两只眼睛失神地在黑暗中张望着,直至烛光燃尽,他才缓缓地阖上双眸。
——————蛐蛐分割线——————
两天后的中午,鱼薇音从祖义的房间出来,看见慈心住持和一个小尼正往月亮门走着。
“住持师太,您怎么来后院了?”出于礼貌,她打了个招呼。
总归是在人家庵里叨扰,凡事不能太失礼了。
之前因为她执意上山摘菜,不仅令祖义受了那么重的伤,也给玄清庵带来了不小的麻烦。
好在,出家人性情极好,仿佛已经忘了她捣的那些乱,尼姑们都没有在她面前表现出任何的不满。
闻听她的声音,慈心就止住了脚步。
“芷素师父,祖侍卫长的伤势如何了?”自打祖义入住厢房,除了鱼薇音,庵里其他人包括住持本人都没有再去照看。
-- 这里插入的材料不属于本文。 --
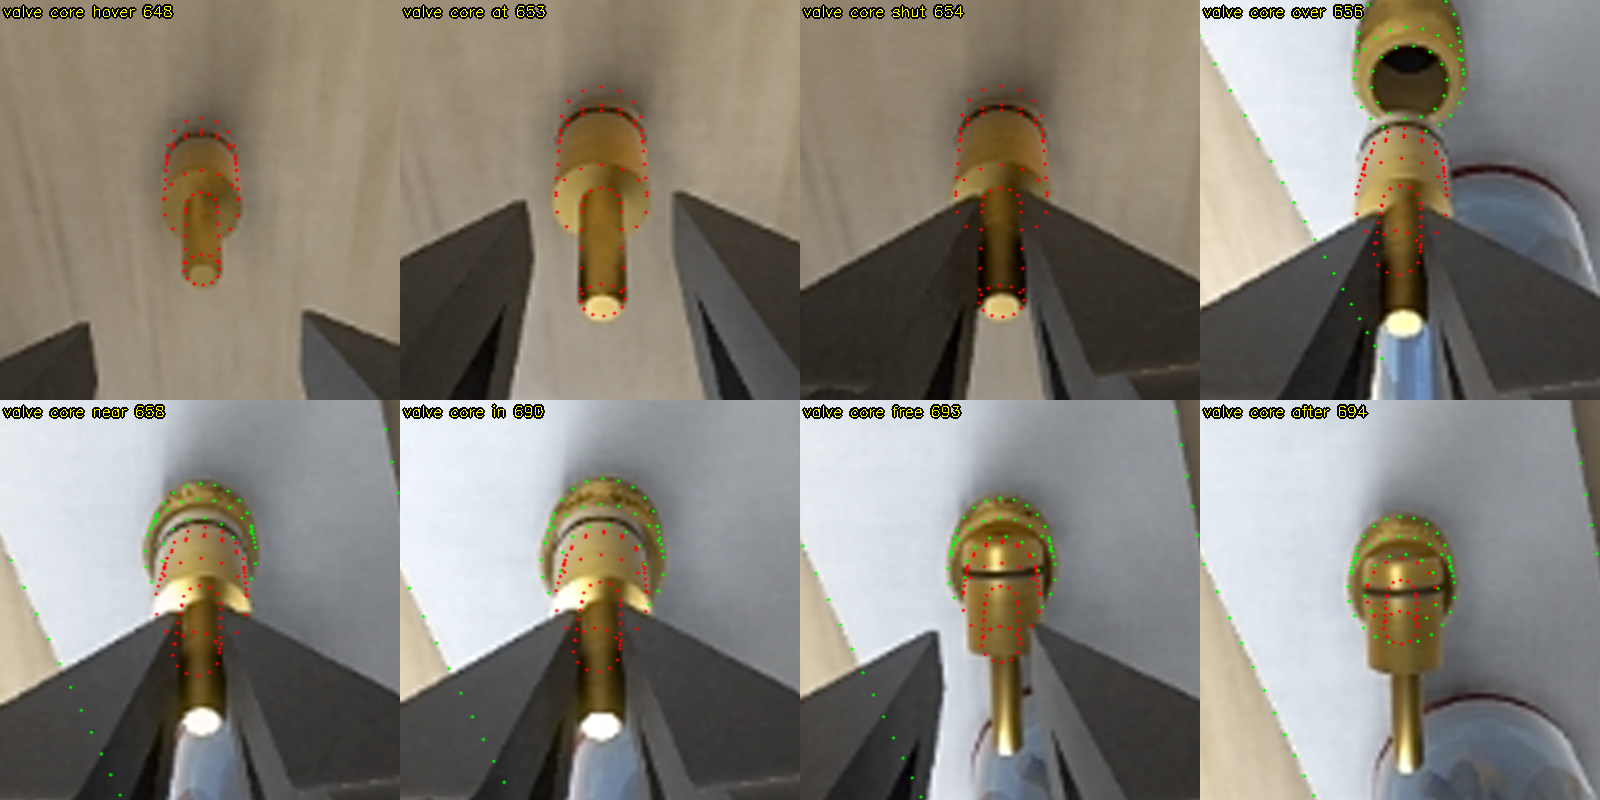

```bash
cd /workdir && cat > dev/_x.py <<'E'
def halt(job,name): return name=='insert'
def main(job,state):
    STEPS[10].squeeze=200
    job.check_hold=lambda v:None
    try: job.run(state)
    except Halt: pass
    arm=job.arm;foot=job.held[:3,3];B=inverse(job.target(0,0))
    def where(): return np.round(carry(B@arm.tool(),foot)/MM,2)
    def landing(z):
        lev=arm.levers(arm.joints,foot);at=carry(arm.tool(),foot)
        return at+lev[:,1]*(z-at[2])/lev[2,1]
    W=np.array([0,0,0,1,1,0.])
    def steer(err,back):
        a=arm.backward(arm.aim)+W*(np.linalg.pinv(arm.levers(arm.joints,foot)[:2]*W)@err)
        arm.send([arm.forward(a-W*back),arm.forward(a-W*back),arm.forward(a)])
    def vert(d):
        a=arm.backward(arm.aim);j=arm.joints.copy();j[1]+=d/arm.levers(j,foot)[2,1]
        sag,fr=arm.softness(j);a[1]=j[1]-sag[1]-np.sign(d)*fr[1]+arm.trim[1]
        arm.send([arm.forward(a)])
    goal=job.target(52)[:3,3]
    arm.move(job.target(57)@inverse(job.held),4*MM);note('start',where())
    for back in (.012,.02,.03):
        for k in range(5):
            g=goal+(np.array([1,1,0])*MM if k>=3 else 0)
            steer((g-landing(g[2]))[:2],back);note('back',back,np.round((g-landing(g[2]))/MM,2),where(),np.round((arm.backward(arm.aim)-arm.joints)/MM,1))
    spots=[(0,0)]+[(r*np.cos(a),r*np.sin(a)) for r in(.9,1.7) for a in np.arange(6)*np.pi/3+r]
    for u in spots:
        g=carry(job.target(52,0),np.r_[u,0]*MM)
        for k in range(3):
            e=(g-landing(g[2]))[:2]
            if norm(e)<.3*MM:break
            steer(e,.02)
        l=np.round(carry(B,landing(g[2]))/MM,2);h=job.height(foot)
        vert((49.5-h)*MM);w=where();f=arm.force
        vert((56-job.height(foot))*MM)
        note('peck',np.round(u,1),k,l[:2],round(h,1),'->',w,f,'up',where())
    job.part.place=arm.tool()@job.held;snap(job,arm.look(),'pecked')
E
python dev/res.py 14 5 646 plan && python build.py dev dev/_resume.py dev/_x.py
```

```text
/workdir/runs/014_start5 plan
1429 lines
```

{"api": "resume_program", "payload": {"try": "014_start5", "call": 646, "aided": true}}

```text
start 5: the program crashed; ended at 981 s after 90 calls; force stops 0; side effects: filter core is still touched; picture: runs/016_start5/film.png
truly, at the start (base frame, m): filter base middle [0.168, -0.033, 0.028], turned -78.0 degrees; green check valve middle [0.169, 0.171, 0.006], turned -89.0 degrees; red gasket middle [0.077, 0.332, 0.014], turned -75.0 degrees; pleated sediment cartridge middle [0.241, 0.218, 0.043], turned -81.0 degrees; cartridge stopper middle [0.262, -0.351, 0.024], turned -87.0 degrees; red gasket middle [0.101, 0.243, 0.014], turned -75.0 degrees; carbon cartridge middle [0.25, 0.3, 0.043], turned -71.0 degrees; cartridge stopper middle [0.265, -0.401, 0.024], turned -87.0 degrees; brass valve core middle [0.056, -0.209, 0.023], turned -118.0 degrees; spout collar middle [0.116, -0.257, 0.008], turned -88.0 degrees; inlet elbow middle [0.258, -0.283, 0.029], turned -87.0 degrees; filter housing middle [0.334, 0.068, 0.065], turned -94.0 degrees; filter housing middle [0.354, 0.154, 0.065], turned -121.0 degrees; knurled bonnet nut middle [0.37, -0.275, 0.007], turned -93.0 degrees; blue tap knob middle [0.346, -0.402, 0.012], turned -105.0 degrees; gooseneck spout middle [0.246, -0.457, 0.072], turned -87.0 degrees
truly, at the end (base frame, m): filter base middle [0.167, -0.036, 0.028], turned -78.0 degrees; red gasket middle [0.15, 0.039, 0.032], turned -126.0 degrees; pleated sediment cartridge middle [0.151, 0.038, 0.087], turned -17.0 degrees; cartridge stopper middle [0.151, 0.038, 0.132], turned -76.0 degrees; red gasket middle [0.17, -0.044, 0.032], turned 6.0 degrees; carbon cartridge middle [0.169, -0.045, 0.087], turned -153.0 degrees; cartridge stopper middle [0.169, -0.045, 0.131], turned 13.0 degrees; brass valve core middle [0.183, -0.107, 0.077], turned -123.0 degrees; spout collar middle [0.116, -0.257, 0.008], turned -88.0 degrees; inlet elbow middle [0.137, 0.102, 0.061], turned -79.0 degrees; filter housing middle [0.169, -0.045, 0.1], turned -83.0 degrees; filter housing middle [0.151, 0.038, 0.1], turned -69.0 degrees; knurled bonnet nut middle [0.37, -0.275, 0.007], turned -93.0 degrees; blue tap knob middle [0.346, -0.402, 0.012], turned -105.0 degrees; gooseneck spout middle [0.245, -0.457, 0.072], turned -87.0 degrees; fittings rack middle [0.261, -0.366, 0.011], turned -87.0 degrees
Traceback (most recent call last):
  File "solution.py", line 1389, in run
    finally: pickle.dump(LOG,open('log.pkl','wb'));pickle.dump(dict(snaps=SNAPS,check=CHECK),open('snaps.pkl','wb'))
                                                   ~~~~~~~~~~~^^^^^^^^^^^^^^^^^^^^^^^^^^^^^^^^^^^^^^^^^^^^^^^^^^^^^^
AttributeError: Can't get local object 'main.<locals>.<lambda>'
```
皇上临走的时候下旨,说务必要让侍卫长把伤养好了再出庵堂。
可毕竟男女授受不亲,尼姑们只提供平素的衣食用度,基本上并不靠前,所有事情都烦劳女子一个人做。
“多谢住持挂心。”鱼薇音回了个佛理,“侍卫长的伤有所好转,不过身体还十分虚弱,每天大部分时间需要躺在榻上静养,还不能自行走动。”
慈心念叨了一句“阿弥陀佛”,“佛祖会保佑祖施主的……”
女子淡然笑笑,表示接受这良好的祝愿,“不知住持来后院所为何事?”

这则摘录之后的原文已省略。